Bogor, BERITA UIN Online – Ketua Program Doktor Sekolah Pascasarjana UIN Jakarta Didin Saepuddin Buchori mengajak seluruh umat Islam agar menjadikan al-Qur’an sebagai kompas kehidupan dalam segala aspek, baik ekonomi, politik, sosial-budaya, pendidikan, dan aktivitas kemasyarakatan. Hal itu sebagaimana disabdakan Rasulullah SAW yang artinya, “Aku tinggalkan dua perkara yang kalau kalian berpegang teguh kepada keduanya, kalian tidak akan tersesat selamanya, yaitu kitabullah dan sunnah Rasul”.

Demikian dikatakan Didin dalam pesan khutbahnya pada shalat Idul Fitri 1439 H di Lapangan Astrid Kebun Raya Bogor, tak jauh dari Istana Negara Bogor, Jawa Barat, Jumat (15/6/2018). Shalat Idul Fitri selain dihadiri Presiden Joko Widodo dan Ibu Negara Iriana Joko Widodo, juga Menteri Agama Lukman Hakim Saefuddin serta sejumlah warga sekitar.

Didin mengatakan, dalam aspek ekonomi, al-Qur’an mengajarkan bahwa aset ekonomi tidak boleh hanya beredar di kalangan orang-orang kaya saja, sementara lingkungan sekeliling yang dipenuhi orang-orang miskin tidak diberi akses sama sekali. Hal ini tentu saja akan menyebabkan kesenjangan yang makin lebar antara si kaya dan si miskin.

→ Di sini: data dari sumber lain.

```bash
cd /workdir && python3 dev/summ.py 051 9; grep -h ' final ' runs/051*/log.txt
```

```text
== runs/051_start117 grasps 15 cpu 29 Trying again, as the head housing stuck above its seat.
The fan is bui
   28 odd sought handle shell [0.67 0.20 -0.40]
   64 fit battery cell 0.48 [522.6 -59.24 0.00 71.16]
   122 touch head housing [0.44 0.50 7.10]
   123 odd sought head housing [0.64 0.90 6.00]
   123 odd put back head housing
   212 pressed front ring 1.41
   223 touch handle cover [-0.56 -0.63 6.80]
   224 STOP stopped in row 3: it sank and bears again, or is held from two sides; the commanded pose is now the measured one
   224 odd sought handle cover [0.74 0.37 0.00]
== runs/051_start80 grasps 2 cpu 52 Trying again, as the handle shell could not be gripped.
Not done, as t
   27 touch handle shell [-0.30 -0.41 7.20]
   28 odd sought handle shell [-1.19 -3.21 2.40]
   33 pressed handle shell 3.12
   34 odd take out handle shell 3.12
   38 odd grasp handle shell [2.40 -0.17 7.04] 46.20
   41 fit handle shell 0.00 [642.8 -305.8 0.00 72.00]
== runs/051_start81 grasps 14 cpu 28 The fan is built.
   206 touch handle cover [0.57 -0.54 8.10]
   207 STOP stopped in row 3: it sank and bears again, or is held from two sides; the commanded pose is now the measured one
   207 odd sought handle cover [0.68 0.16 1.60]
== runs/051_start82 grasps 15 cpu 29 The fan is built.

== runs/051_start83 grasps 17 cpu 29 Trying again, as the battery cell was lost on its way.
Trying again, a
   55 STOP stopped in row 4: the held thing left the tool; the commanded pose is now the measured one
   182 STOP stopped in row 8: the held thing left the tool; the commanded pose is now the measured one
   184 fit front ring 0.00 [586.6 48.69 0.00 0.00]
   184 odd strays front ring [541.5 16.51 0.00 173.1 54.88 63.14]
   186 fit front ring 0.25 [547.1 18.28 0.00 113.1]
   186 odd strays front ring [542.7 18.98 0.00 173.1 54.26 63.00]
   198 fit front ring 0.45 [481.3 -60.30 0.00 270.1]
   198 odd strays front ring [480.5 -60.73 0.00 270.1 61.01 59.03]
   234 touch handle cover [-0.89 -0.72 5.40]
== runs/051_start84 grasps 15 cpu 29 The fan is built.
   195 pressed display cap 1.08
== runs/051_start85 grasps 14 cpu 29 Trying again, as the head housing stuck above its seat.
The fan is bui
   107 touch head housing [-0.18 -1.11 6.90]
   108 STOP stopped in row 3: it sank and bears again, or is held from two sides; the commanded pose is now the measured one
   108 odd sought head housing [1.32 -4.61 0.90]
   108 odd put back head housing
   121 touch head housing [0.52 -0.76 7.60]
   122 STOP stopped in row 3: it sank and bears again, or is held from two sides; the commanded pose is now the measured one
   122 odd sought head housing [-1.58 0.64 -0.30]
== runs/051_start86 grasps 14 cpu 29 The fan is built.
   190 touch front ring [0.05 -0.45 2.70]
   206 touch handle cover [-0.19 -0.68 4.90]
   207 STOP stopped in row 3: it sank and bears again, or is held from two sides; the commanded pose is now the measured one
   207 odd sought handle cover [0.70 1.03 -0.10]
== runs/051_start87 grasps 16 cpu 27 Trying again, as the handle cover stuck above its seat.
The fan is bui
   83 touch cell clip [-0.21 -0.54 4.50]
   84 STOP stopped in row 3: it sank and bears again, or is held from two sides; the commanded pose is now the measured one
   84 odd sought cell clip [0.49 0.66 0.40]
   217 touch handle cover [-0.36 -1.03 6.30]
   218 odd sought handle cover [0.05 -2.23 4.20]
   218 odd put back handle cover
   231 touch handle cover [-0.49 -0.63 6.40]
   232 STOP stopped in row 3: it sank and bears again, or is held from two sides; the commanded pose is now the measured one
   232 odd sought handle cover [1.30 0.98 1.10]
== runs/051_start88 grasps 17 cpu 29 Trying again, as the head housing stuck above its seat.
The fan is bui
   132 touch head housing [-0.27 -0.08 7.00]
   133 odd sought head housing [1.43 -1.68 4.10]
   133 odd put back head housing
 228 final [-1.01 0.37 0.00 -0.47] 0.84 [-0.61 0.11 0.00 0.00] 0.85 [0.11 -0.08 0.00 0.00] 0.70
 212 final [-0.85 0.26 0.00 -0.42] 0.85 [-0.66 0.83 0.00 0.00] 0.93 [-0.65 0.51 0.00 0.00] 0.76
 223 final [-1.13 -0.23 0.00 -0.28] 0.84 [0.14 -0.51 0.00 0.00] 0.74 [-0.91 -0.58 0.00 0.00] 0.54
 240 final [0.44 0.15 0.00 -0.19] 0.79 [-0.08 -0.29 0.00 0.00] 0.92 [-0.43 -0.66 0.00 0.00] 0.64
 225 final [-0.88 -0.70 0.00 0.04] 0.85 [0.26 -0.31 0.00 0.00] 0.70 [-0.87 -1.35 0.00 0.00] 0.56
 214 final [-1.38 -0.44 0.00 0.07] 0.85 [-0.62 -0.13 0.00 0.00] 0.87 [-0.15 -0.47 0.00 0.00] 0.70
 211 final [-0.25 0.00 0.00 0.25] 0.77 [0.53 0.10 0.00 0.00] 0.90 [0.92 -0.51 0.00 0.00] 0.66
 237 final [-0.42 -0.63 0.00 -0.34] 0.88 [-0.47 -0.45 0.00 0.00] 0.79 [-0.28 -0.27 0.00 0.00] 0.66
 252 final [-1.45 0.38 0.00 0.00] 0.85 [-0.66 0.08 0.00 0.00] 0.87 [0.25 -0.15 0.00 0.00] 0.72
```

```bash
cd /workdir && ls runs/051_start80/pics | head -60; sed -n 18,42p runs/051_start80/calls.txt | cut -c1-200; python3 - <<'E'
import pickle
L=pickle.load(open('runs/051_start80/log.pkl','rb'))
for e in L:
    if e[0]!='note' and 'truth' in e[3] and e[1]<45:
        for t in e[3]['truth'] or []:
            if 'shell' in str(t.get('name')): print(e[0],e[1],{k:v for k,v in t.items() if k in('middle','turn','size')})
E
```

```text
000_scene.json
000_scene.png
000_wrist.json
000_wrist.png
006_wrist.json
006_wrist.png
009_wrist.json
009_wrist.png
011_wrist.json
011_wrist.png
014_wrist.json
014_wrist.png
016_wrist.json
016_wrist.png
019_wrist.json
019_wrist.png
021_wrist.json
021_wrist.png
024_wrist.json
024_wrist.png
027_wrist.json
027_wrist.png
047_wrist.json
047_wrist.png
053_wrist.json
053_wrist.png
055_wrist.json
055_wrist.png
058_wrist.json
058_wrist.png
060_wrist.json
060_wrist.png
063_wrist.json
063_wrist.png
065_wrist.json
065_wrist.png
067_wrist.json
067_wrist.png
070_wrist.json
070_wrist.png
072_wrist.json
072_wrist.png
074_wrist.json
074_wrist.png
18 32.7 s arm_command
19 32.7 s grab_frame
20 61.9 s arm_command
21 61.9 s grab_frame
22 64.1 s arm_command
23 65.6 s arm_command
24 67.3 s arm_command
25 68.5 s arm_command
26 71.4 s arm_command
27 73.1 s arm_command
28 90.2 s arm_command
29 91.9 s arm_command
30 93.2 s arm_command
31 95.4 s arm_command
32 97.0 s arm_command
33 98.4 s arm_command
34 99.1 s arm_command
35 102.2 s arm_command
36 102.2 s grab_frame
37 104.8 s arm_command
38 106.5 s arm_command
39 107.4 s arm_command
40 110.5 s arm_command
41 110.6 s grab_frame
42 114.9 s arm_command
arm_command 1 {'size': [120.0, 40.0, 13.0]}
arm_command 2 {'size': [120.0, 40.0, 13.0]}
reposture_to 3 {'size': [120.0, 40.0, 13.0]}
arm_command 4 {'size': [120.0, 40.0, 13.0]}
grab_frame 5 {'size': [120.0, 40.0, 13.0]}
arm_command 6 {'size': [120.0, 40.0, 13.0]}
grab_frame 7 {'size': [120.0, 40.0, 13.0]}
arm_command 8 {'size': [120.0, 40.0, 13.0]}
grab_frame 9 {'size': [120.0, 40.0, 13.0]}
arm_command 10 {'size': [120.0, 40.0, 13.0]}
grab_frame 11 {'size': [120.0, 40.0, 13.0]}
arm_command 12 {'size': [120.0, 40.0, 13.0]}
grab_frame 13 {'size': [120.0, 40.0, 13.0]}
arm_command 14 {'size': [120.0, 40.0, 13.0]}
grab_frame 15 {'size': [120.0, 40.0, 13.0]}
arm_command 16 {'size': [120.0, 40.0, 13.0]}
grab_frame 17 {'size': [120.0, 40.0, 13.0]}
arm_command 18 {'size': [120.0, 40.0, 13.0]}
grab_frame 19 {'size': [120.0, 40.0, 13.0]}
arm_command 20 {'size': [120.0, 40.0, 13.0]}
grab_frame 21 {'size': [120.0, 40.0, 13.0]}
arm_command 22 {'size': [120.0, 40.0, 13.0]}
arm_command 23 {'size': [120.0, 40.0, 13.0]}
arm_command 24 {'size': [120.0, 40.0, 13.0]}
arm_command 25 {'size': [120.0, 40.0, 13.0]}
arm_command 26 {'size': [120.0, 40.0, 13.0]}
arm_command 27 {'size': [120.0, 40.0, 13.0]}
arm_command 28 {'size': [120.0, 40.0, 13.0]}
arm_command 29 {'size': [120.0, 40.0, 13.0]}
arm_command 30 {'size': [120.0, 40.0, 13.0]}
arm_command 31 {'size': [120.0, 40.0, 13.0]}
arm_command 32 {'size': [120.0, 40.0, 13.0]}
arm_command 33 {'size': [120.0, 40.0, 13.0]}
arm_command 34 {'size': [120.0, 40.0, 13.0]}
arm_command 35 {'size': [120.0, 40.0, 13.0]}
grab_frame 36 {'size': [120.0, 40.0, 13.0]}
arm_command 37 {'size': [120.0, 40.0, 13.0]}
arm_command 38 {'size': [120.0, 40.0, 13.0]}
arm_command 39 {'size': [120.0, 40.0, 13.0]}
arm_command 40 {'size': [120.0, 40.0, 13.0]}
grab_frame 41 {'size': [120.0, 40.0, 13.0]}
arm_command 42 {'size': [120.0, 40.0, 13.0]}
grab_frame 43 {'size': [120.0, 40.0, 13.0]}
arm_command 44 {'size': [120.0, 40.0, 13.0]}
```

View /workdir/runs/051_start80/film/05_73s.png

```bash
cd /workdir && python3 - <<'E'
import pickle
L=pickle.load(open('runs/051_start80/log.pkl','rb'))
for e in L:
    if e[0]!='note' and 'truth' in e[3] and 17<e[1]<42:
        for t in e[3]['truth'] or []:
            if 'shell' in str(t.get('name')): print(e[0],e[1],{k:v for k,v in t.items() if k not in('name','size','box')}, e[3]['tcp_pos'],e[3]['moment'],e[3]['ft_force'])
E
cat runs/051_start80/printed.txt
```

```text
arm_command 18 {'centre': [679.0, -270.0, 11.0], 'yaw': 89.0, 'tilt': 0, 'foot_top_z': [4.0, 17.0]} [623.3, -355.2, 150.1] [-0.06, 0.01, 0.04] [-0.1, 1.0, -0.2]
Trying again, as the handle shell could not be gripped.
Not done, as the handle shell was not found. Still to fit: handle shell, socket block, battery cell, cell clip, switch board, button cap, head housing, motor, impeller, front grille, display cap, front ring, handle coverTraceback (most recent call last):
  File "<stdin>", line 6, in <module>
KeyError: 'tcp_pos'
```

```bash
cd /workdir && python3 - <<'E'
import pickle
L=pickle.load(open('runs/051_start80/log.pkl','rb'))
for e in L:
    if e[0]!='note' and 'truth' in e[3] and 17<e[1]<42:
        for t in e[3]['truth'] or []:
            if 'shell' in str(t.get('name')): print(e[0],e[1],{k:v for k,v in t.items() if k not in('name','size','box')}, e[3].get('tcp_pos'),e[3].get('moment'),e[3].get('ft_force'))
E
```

“Dalam beberapa kasus, akibat kesenjangan yang makin menganga ini bisa menimbulkan revolusi sosial yang harus dibayar mahal,” tandasnya.

Al-Qur’an juga mengajarkan kejujuran dalam bertransaksi perdagangan. Dilarang berbuat curang dengan mengurangi timbangan, dilarang menjual barang dengan cara menipu, diharamkan menimbun barang dengan maksud menaikkan harga, dan dilaknat menjalankan roda bisnis dengan cara bathil.

Sementara dalam aspek politik, lanjut Didin, al-Qur’an mengajarkan bahwa kekuasaan itu dipergilirkan di antara manusia. Kekuasaan wajib memberlakukan keadilan, karena keadilan mendekatkan jarak dengan predikat taqwa (i’dilu huwa aqrabu littaqwa). Adil bahkan harus diperlihatkan kepada siapa pun tanpa pandang bulu; dia kawan atau lawan, dia dicintai atau dibenci.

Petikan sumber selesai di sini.